El amigo y el colaborador

S

egún Stephen Leacock “escribir no es difícil. Se toma papel y lápiz, se sienta uno y va anotando lo que se le ocurra. Escribir es fácil… lo difícil es el ingenio…”.

Es cierto. Sin ingenio es muy difícil lograr la facilidad de escribir. Así me ocurre al enfrentarme, ¡otra vez, Dios mío!, tantas en tan poco tiempo, con el tema que más temo: la muerte de un colaborador excelente que a un mismo tiempo fue un verdadero amigo del alma.

Durante el velorio y los funerales de Alfonso Castillo Gómez fueron muchas, muchísimas las personas que se acercaron a nosotros para expresarnos sus condolencias por la desaparición de una de las grandes columnas que durante muchos años sostuvo y acrecentó el prestigio de “El Espectador”. Luego estamos recibiendo un gran plebiscito —como ocurrió cuando el año pasado despareció de esta tierra mortal una gran trilogía de “El Espectador”, Gabriel Cano, Lucas Caballero, Klim, Inés de Montaña— de solidaridad por la muerte de Alfonso. La mayoría de esos mensajes exaltan su notable calidad de columnista, su excelente obra de humorista, difícilmente superable, sus cualidades humanas, todo eso y muchos más ingredientes colocados dentro de una “coctelera” de la cual surge la figura de este hombre grande —en todos los sentidos— para quien ciertamente escribir no sólo era fácil sino que, por tener innato el ingenio en su inteligencia, podía superar la verdadera dificultad de escribir.

 

Al agradecer todas esas expresiones que tienen qué ver con “El Espectador”, que una vez más padece la orfandad en que lo sumen quienes llamados por la muerte dejan su pluma silenciada, sentimos de cierta manera una rara reacción, por que no se suela tomar, en su exacta medida, el dolor que más nos aflige con la muerte de Alfonso Castillo Gómez: la pérdida irreparable de un amigo de tantos años, de varias décadas, en realidad un amigo sin par. Es que así como nos duele ver a “El Espectador” en la orfandad en que lo deja Alfonso Castillo Gómez, al no enviar como lo hizo por más de treinta años el pan de cada día de sus cuartillas pulcramente escritas, pero acaso más nos duele saber que ya no podremos encontrarnos de nuevo, amigo y amigo, en tertulias interminables o en rápidas charlas telefónicas, en solemnes sesiones protocolarias, en la intimidad de su hogar o de mi hogar.

 

Es que treinta años y algo más de conocer y compartir con Alfonso Castillo Gómez los buenos momentos o los malos momentos —que solían estos últimos dejar de serlo gracias a su chispa siempre encendida de su inteligencia, de su ingenio y de su humor— no pueden pasar en vano sino dejando una huella indeleble e imborrable de lo que es una verdadera amistad sin compromisos, sin hipotecas, sin gabelas, amistad verdaderamente pura.

 

*

Por eso resulta —me resulta—tan difícil escribir sobre Castillo Gómez cuando sobre otros temas se me hace tan fácil escribir.
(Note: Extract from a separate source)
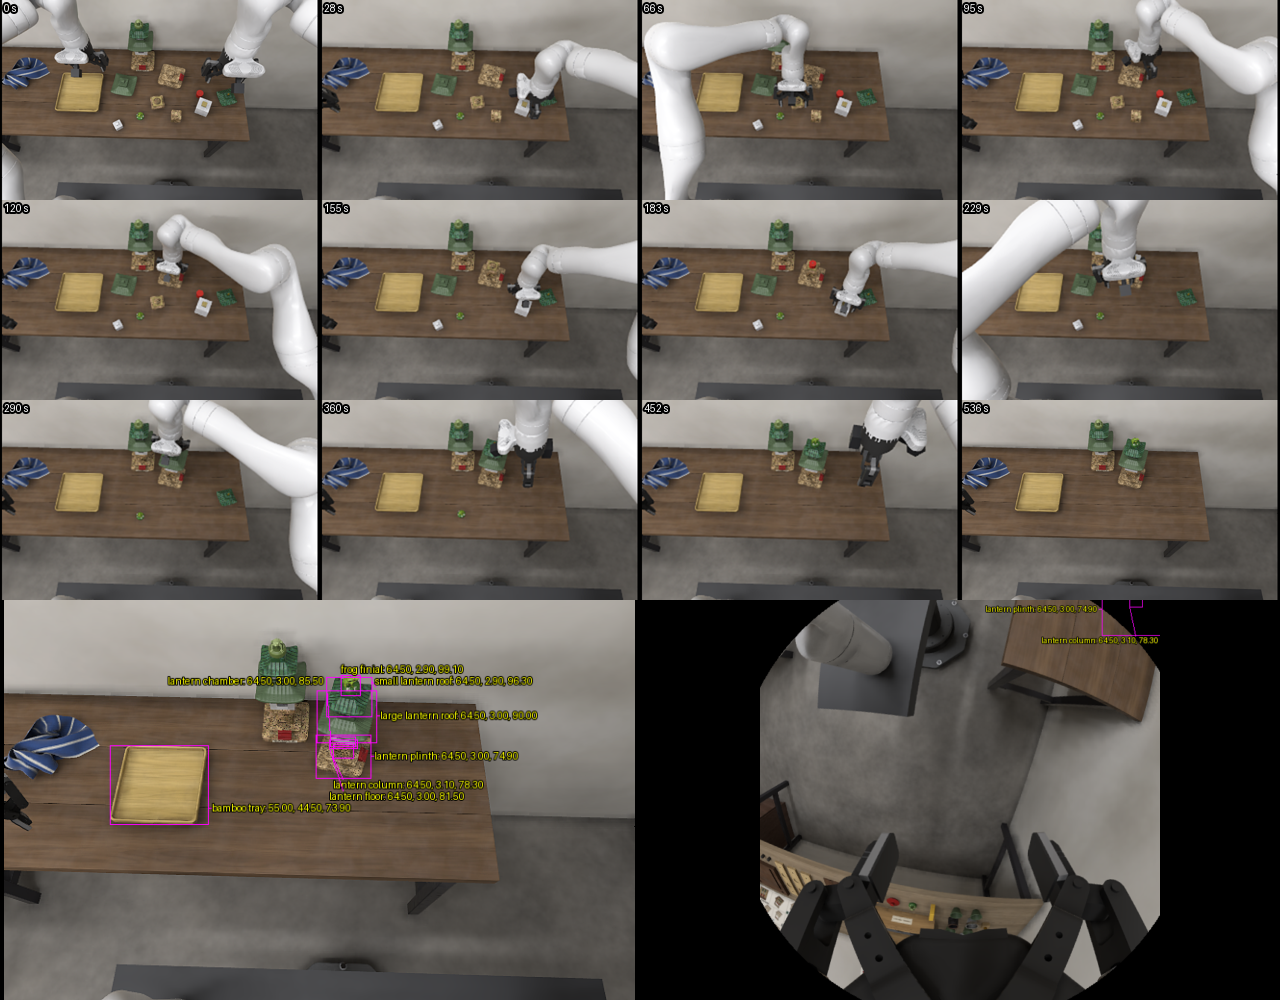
Y es porque verdaderamente padezco del ingenio capaz de convertir una nota necrológica en un apunte de ingenio que sería, ciertamente, el que le encantaría a Alfonso Castillo Gómez que se escribiera sobre él. Todos hemos incurrido —y yo estoy incurriendo—en algunos lugares comunes que sin embargo cuadran perfectamente en el elogio merecido de Alfonso Castillo Gómez. Se han escrito comentarios, notas, crónicas, mensajes desde el día de su muerte, en los que se expresan, exaltan, bella y sinceramente, todas las cualidades intelectuales y humanas de A.C.G. Pero, por lo general, con muy rara excepción, todos nos dejamos llevar por el dolor cuando a Alfonso le gustaría que permaneciera una sonrisa en los labios de todos los que lo elogian.

 

Por eso no me sorprendí, ciertamente, de que en la sala de velaciones en las mismas honras fúnebres, en el viaje hasta la última morada, a su alrededor, se escucharan más risas que llantos. Sencillamente es que verbalmente cada quien tenía su anécdota de Castillo Gómez qué contar, y cada anécdota de Castillo Gómez no podía contener tristeza sino alegría. Después de muerto seguía haciendo reír a los amigos y a los parientes en la más triste de las circunstancias. ¡Qué bello morir así! Espontáneamente se le esteba construyendo un monumento cimentado con una sabia y maravillosa mezcla, la de su propia inventiva, de su ingenio y de su humor.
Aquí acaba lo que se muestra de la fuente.